My mouth on his stops him mid-phrase. He smells of paint and gunpowder smoke. And all around us the candles are lit, and Paris is luminous under the snow, and the last unofficial fireworks are dying away beyond Place de la Bastille, and—

‘Meh. You two. Get a
room
,’ says Anouk.

Neither of us has breath to reply.

It’s quiet now under Pont Morland as we lie watching the candles burn out. Michèle is asleep in one bunk, and Rosette and Anouk are sharing another, with Anouk’s red cloak flung over them both, and Pantoufle and Bam standing guard in case of evil dreams.

Above us, in our own room, the glass roof shows us a sky sprawling and apocalyptic with stars.
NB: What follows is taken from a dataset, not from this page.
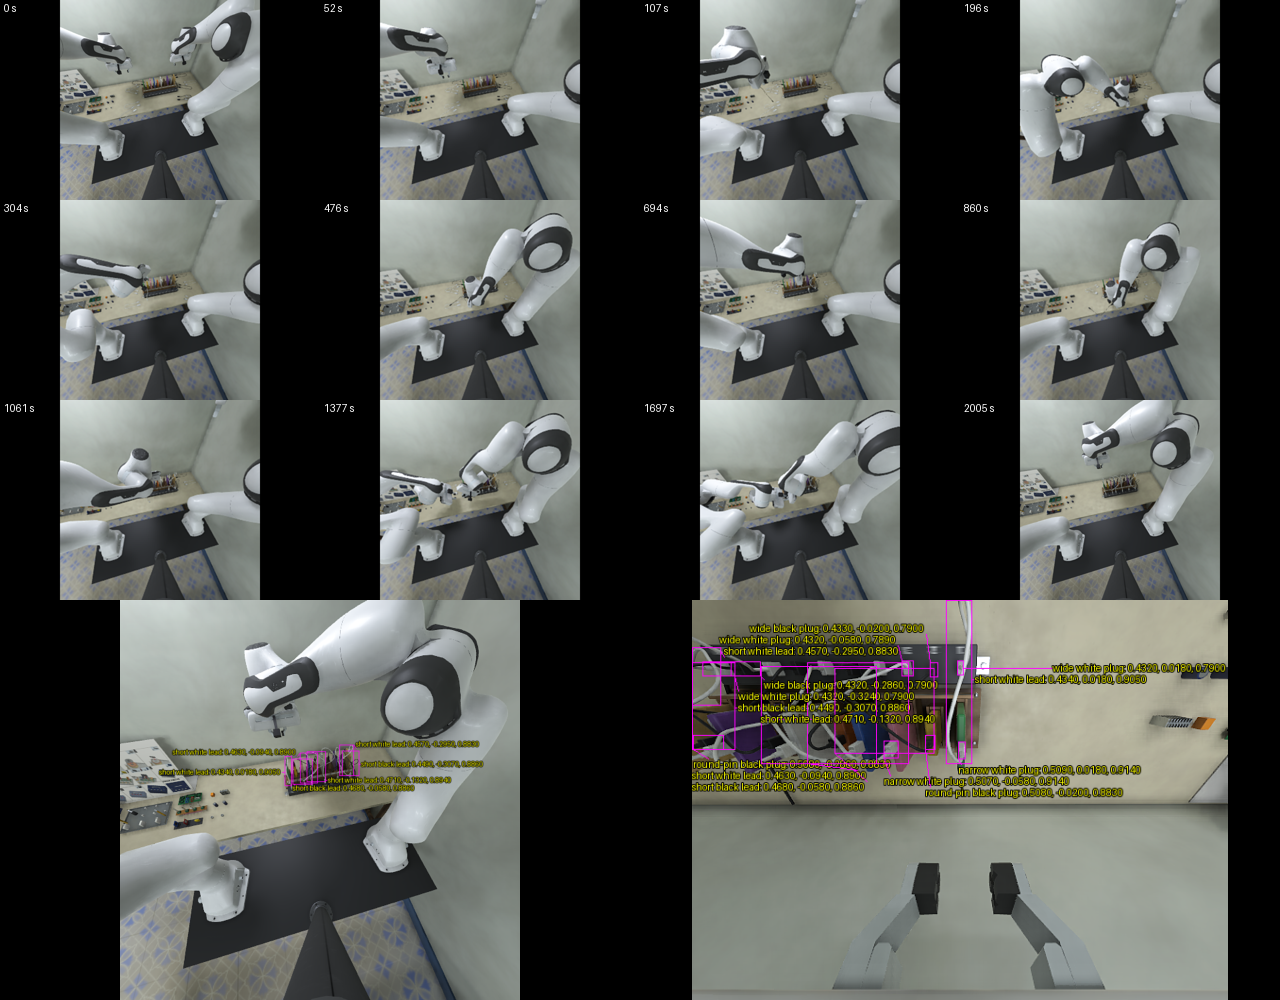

In the distance, the sound of traffic from Place de la Bastille might almost be the sound of surf on a lonely beach.

I know it’s only cheap magic. Jeanne Rocher would not have approved. But it’s
our
magic, mine and his, and he tastes of chocolate and champagne, and finally, we slip out of our clothes and lie entwined beneath a blanket of stars.

Across the water, music plays, a tune I almost recognize.

V’là l’bon vent, v’là l’joli vent

There isn’t so much as a breath of wind.

Epilogue

Tuesday, 25th December
Christmas Day

ANOTHER DAY, ANOTHER
gift. Another city opens its arms. Well, Paris was getting stale, you know, and I love New York at this time of year. A pity about Anouk, I guess. Chalk it down to experience.

As for her mother – well, she had her chance. There may be a little short-term unpleasantness. Thierry, especially, will try to make his fraud charge stick, though I wouldn’t rate his chance of success. Identity theft is
so
common these days – as I imagine he’ll soon find out, when he looks at his savings account. As for Françoise Lavery – there are too many people who can swear Vianne Rocher was in Montmartre at the time.